Cardin criticism

Cardin ‘disappointed’ by House Republicans’ ICC sanctions bill

The Senate Foreign Relations Committee chairman said he’s going to keep pursuing a bipartisan sanctions effort

Drew Angerer/Getty Images

(L-R) Sen. Bob Menendez (D-NJ), Committee chairman Sen. Ben Cardin (D-MD) and ranking member Sen. James Risch (R-ID) arrive for a Senate Foreign Relations Committee confirmation hearing for Jack Lew, President Joe Biden's nominee to be the U.S. Ambassador to Israel, on Capitol Hill October 18, 2023 in Washington, DC.

Sen. Ben Cardin (D-MD), who was working on bipartisan legislative efforts to respond to the International Criminal Court’s decision to pursue arrest warrants on Israeli officials, told Jewish Insider he opposes House Republicans’ efforts to pass an ICC sanctions bill on Tuesday.

“I’m disappointed. I thought they were going to try and work on a bipartisan bill that would try to [bring Republicans and Democrats] together,” Cardin, who chairs the Senate Foreign Relations Committee, told Jewish Insider on Monday. “They [the Republicans] will do their thing and we’ll try to see what we can do on our side.”

Cardin said in a subsequent statement to JI,“It is deeply disappointing to see House Republicans push a divisive partisan bill on the ICC Prosecutor’s application for warrants rather than pursuing a sensible, bipartisan approach. Defending Israel from this flawed and biased prosecution deserves the same united support we share for the entire U.S.-Israel relationship.”

After saying that they wanted to work with Congress on a bipartisan response, administration officials said last week they wouldn’t support the congressional push for sanctions on the international court.

The administration released earlier on Monday released a statement that it “strongly opposes” a House bill, scheduled for a vote this week, that would impose sanctions on the ICC.

“The Administration is deeply concerned about the ICC Prosecutor’s heedless rush to apply for arrest warrants for senior Israeli officials,” the statement said. “At the same time, the Administration opposes the imposition of sanctions against the ICC, its personnel, its judges, or those who assist its work. There are more effective ways to defend Israel, preserve U.S. positions on the ICC, and promote international justice and accountability, and the Administration stands ready to work with the Congress on those options.”

The statement warns that the legislation could require sanctions on individuals “who provide even limited, targeted support to the court in a range of aspects of its work.” The administration has sought to support the ICC’s work to investigate and prosecute Russian President Vladimir Putin.

The House bill is now likely to receive little Democratic support, although at least 19 House Democrats have publicly said they support sanctioning the court. The administration’s statement did not include an explicit veto threat.

Cardin and Sen. Lindsey Graham (R-SC) have led a bipartisan effort in the Senate to push for some type of punitive action against the ICC over the warrants, though few Democrats are behind the campaign.

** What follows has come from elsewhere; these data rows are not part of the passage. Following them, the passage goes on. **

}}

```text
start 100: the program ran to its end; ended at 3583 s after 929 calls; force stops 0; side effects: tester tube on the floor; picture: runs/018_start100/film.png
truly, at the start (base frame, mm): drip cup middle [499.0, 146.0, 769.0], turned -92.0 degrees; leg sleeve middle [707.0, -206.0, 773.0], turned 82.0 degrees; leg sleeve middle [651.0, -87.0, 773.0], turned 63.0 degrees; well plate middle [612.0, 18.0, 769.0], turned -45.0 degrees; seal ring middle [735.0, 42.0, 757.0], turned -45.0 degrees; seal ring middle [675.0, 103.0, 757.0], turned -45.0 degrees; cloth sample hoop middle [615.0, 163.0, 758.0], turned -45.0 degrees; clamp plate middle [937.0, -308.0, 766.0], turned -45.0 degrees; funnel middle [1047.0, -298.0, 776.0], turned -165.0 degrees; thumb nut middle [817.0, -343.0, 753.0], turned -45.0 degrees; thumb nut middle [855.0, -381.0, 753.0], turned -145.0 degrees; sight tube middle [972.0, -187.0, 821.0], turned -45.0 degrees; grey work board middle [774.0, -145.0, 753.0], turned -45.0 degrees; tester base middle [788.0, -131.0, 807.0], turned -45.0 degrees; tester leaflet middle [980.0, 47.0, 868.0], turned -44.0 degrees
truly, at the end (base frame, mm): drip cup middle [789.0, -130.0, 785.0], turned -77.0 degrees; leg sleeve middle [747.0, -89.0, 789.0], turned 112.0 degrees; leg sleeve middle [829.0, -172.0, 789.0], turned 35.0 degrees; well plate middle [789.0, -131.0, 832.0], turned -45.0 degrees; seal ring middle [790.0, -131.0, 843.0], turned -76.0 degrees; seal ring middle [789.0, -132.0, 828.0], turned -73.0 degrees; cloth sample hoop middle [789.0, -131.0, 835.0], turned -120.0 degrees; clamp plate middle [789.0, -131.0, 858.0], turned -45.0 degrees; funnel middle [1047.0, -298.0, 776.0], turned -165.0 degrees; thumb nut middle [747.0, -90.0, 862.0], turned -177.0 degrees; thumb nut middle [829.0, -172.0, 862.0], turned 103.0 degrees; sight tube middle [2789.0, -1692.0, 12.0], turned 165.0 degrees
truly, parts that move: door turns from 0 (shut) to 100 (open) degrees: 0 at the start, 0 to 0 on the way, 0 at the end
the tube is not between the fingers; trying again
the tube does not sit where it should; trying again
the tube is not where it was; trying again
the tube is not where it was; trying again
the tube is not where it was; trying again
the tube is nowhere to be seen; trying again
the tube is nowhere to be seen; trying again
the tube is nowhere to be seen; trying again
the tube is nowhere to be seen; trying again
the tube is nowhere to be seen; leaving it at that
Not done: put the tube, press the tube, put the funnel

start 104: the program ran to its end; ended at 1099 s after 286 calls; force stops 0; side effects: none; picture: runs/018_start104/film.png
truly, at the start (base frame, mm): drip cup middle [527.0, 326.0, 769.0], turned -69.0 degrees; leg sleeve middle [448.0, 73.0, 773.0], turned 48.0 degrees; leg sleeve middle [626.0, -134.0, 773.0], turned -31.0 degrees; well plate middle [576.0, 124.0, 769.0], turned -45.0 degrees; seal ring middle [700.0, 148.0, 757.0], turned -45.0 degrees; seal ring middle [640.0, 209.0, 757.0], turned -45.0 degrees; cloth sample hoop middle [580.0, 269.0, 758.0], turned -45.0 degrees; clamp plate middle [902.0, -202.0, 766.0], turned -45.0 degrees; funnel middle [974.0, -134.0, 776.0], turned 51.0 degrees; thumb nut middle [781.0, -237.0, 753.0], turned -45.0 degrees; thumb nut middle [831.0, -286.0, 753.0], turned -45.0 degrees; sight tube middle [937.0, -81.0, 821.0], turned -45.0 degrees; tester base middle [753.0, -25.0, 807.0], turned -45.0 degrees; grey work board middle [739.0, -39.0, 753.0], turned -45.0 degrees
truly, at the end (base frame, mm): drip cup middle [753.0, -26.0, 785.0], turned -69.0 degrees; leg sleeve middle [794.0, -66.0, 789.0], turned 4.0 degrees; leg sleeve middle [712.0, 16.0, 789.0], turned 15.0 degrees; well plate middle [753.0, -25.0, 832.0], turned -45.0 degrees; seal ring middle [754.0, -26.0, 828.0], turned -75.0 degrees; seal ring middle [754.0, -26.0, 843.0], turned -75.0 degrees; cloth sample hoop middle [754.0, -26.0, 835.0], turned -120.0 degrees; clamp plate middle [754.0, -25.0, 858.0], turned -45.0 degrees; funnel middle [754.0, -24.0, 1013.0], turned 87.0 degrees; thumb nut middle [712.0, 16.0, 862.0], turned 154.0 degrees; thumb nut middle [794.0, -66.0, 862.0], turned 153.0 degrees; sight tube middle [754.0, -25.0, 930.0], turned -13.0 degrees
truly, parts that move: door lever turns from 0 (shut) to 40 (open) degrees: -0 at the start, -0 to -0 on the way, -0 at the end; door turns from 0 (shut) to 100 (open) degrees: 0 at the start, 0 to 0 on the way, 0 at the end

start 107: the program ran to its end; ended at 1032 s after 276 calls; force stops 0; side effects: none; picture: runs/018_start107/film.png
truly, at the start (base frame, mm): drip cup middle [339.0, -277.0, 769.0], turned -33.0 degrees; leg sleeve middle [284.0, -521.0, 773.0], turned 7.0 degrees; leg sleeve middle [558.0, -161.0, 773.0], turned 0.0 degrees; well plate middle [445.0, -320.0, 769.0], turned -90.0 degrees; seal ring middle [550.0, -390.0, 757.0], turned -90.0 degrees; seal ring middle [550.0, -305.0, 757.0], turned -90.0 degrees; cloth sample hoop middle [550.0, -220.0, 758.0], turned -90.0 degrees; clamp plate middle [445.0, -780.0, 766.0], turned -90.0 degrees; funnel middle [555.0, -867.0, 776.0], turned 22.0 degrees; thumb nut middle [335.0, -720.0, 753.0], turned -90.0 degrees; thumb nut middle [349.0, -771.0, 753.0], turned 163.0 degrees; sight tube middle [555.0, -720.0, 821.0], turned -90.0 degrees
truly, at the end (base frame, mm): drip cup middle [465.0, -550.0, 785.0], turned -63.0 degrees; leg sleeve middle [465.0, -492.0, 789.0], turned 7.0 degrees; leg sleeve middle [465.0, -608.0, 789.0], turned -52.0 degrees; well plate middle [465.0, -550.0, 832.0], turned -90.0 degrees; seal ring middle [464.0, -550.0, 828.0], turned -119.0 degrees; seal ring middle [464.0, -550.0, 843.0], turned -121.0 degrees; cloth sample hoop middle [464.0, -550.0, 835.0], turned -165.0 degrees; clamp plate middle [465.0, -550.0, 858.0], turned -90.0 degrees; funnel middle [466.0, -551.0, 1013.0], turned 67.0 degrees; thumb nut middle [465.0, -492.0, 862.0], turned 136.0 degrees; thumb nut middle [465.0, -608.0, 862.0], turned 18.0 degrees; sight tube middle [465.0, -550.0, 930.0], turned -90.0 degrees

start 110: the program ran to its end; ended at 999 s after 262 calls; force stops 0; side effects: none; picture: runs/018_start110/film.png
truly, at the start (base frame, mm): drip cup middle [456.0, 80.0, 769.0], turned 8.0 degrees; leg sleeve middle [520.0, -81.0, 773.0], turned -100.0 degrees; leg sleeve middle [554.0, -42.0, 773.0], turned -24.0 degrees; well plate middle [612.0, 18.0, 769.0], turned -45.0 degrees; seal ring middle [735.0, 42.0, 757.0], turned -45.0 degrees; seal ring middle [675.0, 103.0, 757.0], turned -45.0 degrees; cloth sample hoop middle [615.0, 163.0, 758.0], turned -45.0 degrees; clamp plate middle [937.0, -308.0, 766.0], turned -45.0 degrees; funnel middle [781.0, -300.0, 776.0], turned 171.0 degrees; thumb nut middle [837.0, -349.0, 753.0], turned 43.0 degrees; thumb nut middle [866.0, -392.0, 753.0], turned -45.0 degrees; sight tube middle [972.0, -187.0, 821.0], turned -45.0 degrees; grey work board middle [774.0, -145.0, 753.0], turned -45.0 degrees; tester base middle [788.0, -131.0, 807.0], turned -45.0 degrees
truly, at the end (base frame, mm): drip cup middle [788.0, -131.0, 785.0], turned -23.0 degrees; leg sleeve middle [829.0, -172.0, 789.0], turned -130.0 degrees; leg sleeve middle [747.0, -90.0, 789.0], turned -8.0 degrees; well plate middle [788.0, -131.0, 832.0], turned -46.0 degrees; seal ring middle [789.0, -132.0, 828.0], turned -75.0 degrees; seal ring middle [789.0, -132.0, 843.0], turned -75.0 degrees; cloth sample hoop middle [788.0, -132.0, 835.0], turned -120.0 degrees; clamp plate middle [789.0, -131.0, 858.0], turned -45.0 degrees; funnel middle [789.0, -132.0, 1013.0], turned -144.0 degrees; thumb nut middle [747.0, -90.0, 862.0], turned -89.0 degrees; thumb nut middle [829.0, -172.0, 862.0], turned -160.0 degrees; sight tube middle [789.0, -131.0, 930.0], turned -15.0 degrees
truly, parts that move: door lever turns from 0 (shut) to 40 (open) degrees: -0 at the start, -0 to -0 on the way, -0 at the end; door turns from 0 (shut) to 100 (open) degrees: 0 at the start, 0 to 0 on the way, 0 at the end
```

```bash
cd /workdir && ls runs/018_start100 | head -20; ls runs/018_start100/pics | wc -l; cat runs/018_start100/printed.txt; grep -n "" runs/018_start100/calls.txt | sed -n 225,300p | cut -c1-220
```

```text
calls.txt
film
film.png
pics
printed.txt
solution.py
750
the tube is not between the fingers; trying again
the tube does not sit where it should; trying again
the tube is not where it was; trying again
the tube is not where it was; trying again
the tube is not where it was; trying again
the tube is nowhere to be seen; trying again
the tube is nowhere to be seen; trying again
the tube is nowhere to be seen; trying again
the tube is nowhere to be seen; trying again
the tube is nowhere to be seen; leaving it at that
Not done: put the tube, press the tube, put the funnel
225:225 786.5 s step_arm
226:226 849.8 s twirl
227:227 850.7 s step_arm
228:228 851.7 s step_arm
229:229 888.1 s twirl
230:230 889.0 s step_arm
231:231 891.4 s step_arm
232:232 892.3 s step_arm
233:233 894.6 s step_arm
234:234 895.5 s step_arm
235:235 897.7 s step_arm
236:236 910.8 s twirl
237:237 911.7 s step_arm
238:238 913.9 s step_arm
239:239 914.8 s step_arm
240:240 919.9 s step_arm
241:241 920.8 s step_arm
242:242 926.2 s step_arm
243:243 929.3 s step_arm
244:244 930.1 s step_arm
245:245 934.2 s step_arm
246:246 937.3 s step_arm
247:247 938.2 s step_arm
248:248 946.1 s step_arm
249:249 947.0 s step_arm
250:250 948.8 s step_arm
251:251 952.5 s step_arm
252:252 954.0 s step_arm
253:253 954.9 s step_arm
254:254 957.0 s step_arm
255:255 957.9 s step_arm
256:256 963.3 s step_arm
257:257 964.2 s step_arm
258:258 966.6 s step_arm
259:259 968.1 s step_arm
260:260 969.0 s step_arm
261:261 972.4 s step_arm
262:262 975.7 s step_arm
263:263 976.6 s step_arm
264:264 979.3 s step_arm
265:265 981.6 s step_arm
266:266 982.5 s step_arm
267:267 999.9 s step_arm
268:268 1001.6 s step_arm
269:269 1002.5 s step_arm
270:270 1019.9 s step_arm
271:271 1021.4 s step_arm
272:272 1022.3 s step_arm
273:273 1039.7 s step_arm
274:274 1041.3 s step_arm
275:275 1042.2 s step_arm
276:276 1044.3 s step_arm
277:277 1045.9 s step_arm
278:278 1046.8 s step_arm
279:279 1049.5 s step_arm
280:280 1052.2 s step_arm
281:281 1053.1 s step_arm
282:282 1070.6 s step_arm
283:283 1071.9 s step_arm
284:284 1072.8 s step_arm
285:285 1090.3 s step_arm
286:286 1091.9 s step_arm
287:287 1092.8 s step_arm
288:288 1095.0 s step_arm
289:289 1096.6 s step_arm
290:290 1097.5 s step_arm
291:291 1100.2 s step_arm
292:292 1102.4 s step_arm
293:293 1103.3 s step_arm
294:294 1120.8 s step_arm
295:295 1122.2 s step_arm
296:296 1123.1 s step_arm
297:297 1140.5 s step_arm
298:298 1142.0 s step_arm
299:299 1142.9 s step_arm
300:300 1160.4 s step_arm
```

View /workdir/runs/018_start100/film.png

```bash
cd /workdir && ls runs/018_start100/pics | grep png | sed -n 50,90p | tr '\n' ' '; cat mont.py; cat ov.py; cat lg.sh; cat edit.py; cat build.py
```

Secretary of State Tony Blinken and National Security Council spokesman John Kirby have both said that while the administration does not support the warrants or equating Hamas leaders with Israeli leaders, they also oppose issuing sanctions in response. 

Editor’s note: Cardin said in a statement following the initial publication of this story that he was expressing disappointment with House Republicans’ legislation, not with the Biden administration’s opposition to sanctions.